Paciente do primeiro ateliê de pintura e
modelagem criado pela psiquiatra junguiana Nise da Silveira (1905-1999), do
Hospital Psiquiátrico de Engenho de Dentro, Rio de Janeiro, o baiano Fernando Diniz
tentava buscar e estabelecer vínculos com a realidade rompida, depois de uma
grande decepção amorosa e forte processo de marginalização social que sofreu
por ser mulato, pobre e “louco”.
Diniz
(1918-1999), expressava em suas pinturas seus impulsos afetivos e os limites
sociais a que estava submetido. Acerca um dos seus quadros “Árvore das
Emoções”, pintura abstrata com linhas quebradas justapostas, comentou:
“Trata-se de uma representação da ambição. Eu sou ambicioso”.
Mas, qual o
motivo de tal admissão?
Sua vida foi
marcada pela orfandade paterna, aos três anos de idade. Morava em cortiços.
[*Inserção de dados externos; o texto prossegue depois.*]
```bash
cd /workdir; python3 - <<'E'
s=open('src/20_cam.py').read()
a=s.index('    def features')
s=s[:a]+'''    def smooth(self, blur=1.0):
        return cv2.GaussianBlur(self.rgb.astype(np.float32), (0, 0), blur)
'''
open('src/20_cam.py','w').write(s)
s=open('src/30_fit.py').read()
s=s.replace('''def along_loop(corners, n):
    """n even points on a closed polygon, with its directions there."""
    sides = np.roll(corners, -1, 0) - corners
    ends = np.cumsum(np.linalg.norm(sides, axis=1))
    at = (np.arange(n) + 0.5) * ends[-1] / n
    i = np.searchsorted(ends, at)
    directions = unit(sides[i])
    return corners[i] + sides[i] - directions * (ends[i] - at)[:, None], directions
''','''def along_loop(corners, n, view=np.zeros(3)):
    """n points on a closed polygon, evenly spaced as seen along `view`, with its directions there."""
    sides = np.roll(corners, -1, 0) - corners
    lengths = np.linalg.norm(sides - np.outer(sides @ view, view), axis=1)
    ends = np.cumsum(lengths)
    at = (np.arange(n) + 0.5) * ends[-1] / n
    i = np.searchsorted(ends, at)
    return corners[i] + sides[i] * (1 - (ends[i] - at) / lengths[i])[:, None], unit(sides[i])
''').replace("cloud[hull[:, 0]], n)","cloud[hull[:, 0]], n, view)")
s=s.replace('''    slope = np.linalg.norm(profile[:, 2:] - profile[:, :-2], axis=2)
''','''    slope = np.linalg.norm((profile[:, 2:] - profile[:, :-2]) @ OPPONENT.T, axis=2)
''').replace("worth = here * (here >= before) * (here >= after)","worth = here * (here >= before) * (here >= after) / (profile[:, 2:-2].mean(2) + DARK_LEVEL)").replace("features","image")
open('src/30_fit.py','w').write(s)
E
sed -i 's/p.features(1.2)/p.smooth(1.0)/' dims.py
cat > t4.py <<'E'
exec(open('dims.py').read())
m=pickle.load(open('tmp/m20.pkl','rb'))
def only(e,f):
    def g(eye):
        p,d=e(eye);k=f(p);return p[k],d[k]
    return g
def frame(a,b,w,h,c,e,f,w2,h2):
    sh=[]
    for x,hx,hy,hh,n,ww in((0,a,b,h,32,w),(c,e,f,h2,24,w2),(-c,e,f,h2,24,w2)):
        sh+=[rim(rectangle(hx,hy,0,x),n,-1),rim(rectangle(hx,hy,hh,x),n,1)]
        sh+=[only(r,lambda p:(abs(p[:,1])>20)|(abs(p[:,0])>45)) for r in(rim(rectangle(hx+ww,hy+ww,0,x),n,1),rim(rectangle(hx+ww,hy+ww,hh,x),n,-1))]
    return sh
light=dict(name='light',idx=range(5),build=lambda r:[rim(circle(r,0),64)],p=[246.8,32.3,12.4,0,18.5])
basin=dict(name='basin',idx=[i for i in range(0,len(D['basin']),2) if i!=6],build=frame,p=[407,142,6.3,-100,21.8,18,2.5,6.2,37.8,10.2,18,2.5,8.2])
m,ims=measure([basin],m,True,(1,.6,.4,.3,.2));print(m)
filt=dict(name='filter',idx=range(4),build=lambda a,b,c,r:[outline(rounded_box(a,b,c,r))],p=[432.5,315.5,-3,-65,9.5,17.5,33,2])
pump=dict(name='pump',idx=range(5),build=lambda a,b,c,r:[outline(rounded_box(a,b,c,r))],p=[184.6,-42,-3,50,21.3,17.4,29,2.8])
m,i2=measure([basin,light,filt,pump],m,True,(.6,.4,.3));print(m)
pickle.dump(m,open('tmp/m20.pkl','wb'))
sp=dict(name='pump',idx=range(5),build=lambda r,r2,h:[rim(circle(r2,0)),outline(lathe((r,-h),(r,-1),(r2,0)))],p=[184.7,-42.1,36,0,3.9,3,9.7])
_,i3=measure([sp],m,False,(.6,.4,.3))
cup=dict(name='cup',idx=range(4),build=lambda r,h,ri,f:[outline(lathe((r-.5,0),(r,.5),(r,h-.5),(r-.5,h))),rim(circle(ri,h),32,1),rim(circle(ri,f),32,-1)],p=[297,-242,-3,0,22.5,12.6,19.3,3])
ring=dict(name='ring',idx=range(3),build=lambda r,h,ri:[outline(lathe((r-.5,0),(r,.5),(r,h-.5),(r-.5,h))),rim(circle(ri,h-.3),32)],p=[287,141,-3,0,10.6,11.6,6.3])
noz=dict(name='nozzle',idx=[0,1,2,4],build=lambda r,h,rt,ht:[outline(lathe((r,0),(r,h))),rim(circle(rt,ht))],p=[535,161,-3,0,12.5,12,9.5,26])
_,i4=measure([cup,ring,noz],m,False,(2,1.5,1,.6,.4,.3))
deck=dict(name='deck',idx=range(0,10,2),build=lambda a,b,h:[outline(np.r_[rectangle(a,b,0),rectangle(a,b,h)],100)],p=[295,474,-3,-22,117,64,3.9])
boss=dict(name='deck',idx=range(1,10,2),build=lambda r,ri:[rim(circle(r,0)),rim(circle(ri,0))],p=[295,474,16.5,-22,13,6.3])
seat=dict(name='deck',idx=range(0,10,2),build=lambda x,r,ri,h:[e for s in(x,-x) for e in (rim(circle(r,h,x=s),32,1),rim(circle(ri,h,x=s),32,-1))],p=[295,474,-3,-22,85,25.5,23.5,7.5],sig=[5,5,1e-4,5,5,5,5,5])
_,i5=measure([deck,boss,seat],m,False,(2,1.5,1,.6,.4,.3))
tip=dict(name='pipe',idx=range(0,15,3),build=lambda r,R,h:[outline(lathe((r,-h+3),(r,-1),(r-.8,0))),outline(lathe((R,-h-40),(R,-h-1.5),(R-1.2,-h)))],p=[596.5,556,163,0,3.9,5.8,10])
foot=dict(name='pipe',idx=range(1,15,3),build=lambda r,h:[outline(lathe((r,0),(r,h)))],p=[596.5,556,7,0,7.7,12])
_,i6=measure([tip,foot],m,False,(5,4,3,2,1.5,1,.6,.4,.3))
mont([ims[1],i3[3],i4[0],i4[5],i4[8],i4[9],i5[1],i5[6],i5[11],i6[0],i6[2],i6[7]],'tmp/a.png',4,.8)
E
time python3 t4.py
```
Acompanhava D. Augusta, sua mãe, às mansões ricas de Copacabana, onde servia
como costureira. Numa destas casas conheceu Violeta, filha de um próspero
advogado, com quem imaginava se casar. Entretanto, para sua mãe isto só seria
possível caso se tornasse num engenheiro e conseguisse muito dinheiro, porém,
deveria comportar-se bem na casa dos brancos, para que ela não perdesse o
emprego.
Dos nove aos
onze anos de idade viveu num asilo de freiras, na cidade de Petrópolis. De
volta ao Rio, destacou-se na escola pública como um dos melhores alunos até os
vestibulares de engenharia, conforme acalentava a orientação de sua mãe, quando
tomou conhecimento de que Violeta se casara. Logo abandonou os estudos, passou
a vagar pelas ruas, permaneceu durante muitos meses em mutismo, passou a ficar
sujo e abandonou os cuidados corporais. Banhava-se nu nas águas da praia de
Copacabana. Detido por “atentado violento ao pudor”, manifestou as primeiras
alterações psicológicas. Em seus surtos psicóticos Diniz repetia: “Estão telefonando para a escola para dizer que sou negro, e que
um negro não pode tirar primeiro lugar, nem ser engenheiro” (SILVEIRA, N. DA, & LEGALLAIS, P. Experiência de arte
espontânea com esquizofrênicos num serviço de terapia ocupacional. Quaternio,
1996, p. 42).
A admissão de Fernando Diniz deve nos lembrar de nossas
próprias ambições, especialmente durante o processo eleitoral a que estamos
submetidos. Muitos candidatos tentarão estabelecer o mesmo “duplo vínculo” com
os eleitores, como D. Augusta fizera com Fernando Diniz. Isto é, afirmarão
promessas e discursos que contradirão tantas outras afirmações. Tentarão nos
fazer crer em algo parecido com: “Você é inteligente, pode ser engenheiro e
casar-se com a menina rica, mas você não é branco, e, é pobre. Então, esqueça
disso, e me ajude a manter o meu emprego. Se eu perder o serviço (não for
eleito), você não alcançará o que pretende. Apenas, comporte-se direitinho
(vote em mim), por que a sua vida não vai mudar, mesmo!”.
Mensagens que
criam “duplos vínculos” exacerbam intensamente as nossas ambições. Imaginamos
que “tudo” podemos, mesmo quando não passa de pura ilusão que nos fazem
acreditar.
Em
“A Natureza da psique”, C. G. Jung amplia um pouco mais o sentido deste
pensamento, ao afirmar: “Podemos não somente
usar a palavra "fome" nos seus mais diversos sentidos, mas a própria
fome pode assumir os mais diversos aspectos, em combinação com outros fatores.
A determinante, originariamente simples e unívoca, pode se manifestar como
cobiça pura e simples ou sob as mais variadas formas, tais como a de um desejo
e uma insaciabilidade incontroláveis, como por exemplo, a cupidez do lucro ou a
ambição sem freios” (Petrópolis: Vozes, 1986, p. 52).